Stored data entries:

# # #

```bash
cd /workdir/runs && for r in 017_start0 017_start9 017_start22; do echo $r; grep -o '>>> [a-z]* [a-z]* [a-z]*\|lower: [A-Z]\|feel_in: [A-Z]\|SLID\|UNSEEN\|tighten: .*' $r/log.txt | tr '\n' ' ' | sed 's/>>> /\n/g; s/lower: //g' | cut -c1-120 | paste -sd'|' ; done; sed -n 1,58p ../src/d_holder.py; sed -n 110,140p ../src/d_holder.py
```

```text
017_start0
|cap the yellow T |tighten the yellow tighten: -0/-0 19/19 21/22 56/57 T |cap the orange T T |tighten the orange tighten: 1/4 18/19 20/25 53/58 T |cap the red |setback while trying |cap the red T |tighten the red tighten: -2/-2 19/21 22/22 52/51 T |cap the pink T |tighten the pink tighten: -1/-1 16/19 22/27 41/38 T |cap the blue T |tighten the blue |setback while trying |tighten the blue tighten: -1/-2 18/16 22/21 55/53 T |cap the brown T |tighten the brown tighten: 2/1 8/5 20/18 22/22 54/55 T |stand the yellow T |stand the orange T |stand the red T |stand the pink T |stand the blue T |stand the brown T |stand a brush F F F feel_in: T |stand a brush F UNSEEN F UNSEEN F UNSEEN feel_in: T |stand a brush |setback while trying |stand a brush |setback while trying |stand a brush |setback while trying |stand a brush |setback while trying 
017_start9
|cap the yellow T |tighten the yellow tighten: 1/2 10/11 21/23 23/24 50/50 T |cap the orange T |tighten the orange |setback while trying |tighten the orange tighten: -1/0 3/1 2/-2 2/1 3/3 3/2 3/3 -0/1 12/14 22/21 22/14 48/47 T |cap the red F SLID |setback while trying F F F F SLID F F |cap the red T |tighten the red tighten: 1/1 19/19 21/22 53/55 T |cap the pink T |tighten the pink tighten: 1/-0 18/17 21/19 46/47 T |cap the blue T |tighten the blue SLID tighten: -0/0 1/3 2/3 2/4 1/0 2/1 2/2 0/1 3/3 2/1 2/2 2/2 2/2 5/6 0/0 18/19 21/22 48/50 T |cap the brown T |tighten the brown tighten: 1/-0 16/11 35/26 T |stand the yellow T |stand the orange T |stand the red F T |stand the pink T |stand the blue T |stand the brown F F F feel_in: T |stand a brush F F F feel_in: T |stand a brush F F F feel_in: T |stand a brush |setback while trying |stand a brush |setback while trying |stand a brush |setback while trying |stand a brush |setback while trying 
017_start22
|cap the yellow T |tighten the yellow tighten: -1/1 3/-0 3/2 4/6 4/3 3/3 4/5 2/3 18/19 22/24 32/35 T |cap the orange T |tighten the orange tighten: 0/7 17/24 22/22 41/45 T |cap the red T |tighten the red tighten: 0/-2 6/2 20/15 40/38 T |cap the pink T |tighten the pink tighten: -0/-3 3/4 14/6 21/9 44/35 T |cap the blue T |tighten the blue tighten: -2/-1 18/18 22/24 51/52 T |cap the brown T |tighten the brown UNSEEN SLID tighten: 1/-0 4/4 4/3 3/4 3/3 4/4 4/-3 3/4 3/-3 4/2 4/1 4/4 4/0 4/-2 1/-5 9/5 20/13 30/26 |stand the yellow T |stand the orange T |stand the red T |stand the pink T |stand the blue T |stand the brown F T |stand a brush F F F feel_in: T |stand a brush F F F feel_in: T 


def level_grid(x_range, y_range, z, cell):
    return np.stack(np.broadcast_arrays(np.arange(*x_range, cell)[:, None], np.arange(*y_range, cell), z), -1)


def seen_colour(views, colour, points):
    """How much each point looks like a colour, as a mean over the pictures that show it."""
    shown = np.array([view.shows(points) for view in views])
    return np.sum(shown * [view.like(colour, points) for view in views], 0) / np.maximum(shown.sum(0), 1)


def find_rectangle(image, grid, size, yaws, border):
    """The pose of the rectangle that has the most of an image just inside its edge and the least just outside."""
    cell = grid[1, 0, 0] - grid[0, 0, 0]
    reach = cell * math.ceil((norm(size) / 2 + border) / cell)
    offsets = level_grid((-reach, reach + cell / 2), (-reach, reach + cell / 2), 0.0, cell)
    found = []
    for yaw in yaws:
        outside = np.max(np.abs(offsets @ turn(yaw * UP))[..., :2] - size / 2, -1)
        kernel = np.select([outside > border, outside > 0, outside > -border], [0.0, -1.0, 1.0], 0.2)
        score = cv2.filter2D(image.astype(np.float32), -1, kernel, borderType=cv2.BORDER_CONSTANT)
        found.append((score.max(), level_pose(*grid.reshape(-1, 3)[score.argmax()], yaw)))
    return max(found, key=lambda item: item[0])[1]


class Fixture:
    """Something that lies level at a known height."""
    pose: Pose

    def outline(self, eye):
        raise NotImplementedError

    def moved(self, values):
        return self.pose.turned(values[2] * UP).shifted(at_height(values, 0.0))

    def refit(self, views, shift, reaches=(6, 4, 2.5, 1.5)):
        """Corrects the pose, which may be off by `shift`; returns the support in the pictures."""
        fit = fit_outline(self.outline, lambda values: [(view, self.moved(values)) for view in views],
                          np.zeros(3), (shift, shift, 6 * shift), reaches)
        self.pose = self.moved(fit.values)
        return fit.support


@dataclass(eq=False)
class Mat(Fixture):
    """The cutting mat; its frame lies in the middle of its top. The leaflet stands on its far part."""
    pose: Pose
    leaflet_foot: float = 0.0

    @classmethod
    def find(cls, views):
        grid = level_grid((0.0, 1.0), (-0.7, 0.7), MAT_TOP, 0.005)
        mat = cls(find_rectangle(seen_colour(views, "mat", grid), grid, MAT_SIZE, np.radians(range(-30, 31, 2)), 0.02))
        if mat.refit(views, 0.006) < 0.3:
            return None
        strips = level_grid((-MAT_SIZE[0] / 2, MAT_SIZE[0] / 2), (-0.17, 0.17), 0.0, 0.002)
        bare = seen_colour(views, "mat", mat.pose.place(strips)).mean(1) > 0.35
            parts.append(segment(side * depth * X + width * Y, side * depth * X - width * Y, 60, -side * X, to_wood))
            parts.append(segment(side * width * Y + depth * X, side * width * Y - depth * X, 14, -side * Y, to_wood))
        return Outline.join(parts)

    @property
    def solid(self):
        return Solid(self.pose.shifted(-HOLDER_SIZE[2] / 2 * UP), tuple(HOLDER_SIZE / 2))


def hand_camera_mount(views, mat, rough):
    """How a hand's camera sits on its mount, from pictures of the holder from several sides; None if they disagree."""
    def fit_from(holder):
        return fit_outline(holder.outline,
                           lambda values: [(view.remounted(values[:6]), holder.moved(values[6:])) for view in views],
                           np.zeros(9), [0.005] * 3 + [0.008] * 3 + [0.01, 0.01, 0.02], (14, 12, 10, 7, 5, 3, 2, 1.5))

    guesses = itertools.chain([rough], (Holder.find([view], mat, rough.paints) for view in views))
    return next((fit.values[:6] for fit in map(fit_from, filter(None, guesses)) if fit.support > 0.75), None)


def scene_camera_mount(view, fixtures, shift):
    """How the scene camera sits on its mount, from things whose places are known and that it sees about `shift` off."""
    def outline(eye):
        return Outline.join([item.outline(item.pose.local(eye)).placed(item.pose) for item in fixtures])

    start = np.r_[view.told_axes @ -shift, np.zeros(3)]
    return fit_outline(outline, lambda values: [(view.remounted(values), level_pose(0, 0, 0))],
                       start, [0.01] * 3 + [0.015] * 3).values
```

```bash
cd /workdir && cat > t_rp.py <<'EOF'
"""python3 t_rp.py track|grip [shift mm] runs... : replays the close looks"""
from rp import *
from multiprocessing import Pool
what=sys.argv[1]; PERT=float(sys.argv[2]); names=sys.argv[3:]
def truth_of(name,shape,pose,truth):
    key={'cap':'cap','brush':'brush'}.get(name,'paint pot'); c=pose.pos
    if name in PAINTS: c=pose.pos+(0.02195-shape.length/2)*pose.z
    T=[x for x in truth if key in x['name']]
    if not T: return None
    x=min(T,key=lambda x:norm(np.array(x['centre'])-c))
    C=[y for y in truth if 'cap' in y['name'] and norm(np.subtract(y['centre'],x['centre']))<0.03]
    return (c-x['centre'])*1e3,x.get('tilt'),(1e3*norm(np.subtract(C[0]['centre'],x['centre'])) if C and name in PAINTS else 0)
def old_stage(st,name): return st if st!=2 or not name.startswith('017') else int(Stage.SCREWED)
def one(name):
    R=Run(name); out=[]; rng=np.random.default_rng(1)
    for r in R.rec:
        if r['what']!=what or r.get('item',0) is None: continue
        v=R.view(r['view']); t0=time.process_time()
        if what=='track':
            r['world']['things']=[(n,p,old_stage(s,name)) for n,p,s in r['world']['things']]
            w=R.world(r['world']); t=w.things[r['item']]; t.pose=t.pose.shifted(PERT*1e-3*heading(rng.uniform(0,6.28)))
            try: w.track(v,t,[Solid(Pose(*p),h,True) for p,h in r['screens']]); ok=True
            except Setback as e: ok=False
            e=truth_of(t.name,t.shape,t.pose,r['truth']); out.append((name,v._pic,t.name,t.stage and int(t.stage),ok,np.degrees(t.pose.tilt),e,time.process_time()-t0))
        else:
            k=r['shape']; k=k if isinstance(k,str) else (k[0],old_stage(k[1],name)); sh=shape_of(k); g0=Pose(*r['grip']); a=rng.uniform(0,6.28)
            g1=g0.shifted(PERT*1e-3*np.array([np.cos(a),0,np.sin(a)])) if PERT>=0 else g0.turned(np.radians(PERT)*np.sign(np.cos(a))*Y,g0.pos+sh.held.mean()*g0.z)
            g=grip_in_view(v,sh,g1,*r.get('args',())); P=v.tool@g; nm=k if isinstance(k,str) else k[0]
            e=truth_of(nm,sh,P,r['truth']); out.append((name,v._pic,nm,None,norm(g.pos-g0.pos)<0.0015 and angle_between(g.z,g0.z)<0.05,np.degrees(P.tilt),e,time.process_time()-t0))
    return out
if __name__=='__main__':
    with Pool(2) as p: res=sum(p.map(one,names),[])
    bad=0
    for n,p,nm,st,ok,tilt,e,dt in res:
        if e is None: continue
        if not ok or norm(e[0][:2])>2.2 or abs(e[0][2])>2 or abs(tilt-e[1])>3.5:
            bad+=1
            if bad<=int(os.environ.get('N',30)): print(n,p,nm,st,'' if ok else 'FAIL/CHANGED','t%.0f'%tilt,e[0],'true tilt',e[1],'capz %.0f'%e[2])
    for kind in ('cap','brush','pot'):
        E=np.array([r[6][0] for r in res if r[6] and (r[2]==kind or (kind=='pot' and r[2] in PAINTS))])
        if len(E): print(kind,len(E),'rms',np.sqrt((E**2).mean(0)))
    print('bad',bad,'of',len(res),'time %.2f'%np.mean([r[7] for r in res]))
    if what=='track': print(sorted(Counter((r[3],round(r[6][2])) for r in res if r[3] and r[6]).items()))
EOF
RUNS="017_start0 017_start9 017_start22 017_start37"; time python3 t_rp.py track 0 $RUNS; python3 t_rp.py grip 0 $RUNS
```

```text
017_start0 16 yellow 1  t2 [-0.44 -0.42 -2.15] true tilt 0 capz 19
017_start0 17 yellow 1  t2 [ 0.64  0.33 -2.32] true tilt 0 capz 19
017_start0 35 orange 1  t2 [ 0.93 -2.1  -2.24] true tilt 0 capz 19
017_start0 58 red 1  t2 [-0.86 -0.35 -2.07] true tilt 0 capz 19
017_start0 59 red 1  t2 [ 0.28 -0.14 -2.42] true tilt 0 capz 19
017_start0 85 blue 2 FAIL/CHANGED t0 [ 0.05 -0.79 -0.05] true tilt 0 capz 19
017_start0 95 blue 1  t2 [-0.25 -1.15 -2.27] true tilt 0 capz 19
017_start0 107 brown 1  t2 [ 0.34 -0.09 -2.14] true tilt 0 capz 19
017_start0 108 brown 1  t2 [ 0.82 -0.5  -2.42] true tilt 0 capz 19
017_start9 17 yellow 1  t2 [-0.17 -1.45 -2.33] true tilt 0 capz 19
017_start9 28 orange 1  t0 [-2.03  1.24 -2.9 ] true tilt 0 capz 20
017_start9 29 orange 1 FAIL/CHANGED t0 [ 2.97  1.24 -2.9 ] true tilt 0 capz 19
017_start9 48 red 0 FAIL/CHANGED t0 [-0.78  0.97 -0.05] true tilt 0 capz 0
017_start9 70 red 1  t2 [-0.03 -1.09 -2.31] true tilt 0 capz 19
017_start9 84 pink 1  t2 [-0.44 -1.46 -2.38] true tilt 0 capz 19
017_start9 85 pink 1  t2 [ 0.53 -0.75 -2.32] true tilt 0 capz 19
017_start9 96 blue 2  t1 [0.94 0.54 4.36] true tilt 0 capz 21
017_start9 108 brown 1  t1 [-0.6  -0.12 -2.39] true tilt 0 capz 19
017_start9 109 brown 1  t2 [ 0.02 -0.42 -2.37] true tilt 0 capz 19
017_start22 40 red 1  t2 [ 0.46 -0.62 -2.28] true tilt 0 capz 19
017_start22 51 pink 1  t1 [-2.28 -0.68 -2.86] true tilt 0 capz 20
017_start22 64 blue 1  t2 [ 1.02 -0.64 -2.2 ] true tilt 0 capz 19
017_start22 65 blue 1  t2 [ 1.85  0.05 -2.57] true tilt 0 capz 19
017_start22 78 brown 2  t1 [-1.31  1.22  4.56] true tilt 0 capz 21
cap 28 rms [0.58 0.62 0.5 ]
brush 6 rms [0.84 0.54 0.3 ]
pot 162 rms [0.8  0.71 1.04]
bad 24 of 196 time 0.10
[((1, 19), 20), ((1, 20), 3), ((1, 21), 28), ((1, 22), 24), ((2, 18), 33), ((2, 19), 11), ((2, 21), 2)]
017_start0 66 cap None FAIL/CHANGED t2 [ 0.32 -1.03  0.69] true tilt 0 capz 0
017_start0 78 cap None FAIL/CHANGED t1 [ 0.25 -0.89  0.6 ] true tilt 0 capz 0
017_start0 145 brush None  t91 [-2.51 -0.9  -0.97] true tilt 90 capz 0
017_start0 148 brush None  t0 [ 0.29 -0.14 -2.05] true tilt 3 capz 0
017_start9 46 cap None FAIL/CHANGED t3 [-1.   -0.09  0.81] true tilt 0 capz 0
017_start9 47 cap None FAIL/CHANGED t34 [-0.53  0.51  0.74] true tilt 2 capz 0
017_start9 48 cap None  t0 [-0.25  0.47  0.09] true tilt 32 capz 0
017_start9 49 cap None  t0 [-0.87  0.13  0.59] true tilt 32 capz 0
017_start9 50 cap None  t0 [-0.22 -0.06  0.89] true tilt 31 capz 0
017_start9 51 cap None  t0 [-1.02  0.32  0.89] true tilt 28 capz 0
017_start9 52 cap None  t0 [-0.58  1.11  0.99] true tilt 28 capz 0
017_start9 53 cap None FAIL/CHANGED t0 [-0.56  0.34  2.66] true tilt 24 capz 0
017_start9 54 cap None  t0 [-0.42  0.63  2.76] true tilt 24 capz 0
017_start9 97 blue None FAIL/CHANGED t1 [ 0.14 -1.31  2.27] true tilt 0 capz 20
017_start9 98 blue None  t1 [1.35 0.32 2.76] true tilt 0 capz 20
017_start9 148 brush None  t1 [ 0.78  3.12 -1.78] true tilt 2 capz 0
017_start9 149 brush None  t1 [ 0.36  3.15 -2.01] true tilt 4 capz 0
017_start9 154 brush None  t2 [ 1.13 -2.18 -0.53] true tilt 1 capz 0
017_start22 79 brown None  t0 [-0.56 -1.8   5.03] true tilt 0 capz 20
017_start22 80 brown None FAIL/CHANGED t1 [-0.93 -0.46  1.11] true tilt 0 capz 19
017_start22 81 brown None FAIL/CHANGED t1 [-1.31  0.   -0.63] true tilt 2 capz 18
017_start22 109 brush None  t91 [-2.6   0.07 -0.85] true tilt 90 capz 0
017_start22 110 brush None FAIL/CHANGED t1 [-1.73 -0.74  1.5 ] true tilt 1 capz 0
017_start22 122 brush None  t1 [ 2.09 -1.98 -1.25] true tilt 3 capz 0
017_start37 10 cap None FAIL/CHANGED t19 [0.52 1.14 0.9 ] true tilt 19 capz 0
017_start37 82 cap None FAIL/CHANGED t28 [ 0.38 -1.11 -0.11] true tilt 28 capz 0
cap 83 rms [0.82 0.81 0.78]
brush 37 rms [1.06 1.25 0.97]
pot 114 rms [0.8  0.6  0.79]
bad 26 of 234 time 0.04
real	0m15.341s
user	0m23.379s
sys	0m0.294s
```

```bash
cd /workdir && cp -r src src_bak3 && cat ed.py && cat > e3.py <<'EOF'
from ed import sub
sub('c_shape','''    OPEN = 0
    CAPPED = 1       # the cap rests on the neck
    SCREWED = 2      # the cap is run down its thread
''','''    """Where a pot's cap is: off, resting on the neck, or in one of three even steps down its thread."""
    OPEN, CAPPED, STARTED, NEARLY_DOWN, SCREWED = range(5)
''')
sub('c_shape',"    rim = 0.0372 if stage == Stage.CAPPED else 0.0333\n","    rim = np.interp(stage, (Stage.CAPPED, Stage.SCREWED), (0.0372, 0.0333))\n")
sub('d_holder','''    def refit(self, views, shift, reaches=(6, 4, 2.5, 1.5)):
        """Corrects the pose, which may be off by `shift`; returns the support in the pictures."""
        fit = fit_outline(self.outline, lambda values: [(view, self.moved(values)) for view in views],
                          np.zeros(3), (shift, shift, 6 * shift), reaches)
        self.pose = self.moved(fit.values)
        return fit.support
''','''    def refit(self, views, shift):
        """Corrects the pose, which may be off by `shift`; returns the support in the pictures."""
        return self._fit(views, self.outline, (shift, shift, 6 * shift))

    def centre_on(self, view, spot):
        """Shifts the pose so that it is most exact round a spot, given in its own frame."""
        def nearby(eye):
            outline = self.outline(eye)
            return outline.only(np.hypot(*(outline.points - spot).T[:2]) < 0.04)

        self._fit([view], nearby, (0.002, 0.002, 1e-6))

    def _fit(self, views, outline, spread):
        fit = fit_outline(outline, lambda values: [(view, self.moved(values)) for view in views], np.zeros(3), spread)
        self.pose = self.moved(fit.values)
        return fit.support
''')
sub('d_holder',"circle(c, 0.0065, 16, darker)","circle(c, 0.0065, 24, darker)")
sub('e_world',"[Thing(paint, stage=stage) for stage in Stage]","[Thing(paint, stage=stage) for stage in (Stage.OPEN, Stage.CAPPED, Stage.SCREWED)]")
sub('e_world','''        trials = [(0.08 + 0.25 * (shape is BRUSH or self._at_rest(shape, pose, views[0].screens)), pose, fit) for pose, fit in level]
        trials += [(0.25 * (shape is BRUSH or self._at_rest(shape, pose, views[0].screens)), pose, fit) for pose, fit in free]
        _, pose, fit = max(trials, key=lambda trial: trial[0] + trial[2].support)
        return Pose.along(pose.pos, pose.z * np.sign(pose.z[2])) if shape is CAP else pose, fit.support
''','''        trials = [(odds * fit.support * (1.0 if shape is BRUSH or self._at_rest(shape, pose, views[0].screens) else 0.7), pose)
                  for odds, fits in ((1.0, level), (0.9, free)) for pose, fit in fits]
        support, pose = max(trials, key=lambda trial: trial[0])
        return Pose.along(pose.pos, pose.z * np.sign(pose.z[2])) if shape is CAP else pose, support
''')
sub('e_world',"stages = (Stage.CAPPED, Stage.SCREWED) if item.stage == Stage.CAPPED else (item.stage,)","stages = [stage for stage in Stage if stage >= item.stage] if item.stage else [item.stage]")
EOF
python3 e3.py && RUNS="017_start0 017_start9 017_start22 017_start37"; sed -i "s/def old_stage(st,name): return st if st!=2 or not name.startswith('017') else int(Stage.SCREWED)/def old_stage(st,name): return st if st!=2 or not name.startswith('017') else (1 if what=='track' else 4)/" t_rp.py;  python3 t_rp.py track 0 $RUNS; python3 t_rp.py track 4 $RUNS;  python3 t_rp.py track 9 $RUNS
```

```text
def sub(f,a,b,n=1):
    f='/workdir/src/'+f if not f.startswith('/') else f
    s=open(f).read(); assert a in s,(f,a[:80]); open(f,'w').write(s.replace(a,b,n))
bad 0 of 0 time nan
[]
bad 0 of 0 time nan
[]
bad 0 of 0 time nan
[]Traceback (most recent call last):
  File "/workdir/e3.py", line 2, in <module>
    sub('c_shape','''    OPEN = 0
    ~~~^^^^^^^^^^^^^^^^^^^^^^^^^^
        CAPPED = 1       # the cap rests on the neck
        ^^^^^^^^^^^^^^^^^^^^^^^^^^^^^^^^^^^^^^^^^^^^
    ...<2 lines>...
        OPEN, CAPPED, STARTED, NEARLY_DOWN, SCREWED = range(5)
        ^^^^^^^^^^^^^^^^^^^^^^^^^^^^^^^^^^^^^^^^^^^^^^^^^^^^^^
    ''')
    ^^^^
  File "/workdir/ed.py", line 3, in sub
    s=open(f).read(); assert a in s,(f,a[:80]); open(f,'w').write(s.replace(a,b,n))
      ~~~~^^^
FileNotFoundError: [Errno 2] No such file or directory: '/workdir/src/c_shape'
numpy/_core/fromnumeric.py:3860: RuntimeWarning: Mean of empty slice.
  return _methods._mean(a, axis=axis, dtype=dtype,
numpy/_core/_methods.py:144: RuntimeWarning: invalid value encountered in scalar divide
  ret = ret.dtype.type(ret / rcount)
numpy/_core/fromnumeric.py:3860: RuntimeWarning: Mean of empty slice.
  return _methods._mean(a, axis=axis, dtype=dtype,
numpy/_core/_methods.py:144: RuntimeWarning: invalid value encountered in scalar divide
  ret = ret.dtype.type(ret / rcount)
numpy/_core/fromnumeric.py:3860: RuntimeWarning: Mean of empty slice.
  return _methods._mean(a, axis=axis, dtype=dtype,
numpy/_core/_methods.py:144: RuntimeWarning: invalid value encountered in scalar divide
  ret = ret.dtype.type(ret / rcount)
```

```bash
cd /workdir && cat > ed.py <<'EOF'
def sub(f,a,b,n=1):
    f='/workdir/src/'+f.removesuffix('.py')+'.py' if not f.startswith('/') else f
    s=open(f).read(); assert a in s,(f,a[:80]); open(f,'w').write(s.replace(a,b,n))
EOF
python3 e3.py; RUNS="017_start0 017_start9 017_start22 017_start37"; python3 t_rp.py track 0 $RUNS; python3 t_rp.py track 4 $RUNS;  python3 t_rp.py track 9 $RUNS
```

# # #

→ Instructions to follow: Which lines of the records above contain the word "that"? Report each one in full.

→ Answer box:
    """How much each point looks like a colour, as a mean over the pictures that show it."""
    """The pose of the rectangle that has the most of an image just inside its edge and the least just outside."""
    """Something that lies level at a known height."""
    """How the scene camera sits on its mount, from things whose places are known and that it sees about `shift` off."""
        """Shifts the pose so that it is most exact round a spot, given in its own frame."""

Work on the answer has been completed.